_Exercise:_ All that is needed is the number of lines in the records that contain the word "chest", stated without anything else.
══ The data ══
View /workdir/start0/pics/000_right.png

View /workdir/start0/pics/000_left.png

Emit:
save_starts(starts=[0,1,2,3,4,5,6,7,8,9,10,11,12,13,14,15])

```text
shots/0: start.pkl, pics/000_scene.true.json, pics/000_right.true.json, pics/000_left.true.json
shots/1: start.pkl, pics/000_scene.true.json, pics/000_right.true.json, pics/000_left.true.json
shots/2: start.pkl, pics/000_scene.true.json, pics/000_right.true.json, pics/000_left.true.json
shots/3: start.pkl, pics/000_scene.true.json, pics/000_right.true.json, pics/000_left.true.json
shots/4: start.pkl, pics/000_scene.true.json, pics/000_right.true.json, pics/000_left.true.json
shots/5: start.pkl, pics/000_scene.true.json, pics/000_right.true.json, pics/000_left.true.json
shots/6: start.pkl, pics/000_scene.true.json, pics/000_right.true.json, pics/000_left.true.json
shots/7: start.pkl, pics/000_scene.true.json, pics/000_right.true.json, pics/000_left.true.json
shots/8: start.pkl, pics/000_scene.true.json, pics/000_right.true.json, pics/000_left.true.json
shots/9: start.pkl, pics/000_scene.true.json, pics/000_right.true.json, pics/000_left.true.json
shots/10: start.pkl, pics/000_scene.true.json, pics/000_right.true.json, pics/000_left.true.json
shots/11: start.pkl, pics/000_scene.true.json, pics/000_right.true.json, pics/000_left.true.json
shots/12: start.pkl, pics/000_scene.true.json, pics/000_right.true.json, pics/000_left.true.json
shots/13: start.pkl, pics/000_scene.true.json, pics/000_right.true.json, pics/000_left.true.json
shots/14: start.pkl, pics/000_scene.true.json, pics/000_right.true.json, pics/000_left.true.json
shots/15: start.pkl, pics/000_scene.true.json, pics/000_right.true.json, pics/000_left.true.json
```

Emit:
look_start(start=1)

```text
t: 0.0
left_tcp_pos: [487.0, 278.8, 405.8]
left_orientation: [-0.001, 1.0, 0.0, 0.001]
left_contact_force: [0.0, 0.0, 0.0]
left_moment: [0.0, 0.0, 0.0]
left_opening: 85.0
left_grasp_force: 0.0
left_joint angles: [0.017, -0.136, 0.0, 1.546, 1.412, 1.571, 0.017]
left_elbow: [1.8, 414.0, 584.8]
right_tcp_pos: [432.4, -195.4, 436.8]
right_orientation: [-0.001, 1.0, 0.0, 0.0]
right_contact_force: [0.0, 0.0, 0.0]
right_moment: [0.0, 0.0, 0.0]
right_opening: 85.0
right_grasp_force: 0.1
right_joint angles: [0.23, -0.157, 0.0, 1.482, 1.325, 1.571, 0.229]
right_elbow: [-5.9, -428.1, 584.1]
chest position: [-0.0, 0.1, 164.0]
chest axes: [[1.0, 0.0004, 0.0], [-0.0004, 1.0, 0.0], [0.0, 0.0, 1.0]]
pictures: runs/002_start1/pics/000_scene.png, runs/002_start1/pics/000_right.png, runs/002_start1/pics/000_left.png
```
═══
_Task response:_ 2